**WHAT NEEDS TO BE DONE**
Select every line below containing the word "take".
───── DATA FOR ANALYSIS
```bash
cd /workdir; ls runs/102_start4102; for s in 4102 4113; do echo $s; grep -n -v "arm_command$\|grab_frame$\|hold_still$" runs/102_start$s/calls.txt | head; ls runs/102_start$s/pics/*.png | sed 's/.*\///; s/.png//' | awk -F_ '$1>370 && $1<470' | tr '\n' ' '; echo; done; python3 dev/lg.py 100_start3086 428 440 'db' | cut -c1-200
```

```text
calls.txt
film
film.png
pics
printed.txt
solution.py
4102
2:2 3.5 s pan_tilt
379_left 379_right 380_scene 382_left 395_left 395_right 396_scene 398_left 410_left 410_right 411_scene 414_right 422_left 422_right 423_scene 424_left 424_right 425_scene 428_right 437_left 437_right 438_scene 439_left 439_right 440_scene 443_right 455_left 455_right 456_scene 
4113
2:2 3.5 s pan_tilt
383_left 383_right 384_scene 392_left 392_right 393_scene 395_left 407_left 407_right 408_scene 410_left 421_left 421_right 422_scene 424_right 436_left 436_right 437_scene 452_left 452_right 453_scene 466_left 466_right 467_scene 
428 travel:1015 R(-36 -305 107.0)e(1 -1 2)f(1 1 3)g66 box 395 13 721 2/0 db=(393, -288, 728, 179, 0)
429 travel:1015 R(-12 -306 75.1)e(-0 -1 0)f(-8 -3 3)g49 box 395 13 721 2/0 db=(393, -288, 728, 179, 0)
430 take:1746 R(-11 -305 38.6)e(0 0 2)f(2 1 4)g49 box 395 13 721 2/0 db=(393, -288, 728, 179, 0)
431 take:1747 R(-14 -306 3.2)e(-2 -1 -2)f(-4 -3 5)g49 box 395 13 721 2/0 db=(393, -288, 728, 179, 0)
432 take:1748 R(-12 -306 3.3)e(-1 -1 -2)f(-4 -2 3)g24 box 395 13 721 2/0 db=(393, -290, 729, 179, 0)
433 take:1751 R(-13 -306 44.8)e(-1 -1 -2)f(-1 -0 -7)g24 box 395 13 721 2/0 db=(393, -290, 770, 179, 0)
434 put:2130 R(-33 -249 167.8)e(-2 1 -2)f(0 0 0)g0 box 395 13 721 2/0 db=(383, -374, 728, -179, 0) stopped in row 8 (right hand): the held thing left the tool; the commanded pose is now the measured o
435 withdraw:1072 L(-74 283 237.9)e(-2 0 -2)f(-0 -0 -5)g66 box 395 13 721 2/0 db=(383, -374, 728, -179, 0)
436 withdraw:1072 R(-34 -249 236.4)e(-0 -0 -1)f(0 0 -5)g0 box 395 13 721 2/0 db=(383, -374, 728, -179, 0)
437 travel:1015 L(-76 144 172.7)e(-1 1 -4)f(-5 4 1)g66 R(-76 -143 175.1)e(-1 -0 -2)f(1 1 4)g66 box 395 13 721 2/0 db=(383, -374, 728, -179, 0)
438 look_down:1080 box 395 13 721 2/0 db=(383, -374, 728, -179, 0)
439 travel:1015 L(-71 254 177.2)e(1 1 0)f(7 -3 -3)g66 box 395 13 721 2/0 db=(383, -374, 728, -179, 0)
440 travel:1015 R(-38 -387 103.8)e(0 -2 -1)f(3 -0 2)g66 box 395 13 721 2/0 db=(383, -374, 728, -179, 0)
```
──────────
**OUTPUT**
430 take:1746 R(-11 -305 38.6)e(0 0 2)f(2 1 4)g49 box 395 13 721 2/0 db=(393, -288, 728, 179, 0)
431 take:1747 R(-14 -306 3.2)e(-2 -1 -2)f(-4 -3 5)g49 box 395 13 721 2/0 db=(393, -288, 728, 179, 0)
432 take:1748 R(-12 -306 3.3)e(-1 -1 -2)f(-4 -2 3)g24 box 395 13 721 2/0 db=(393, -290, 729, 179, 0)
433 take:1751 R(-13 -306 44.8)e(-1 -1 -2)f(-1 -0 -7)g24 box 395 13 721 2/0 db=(393, -290, 770, 179, 0)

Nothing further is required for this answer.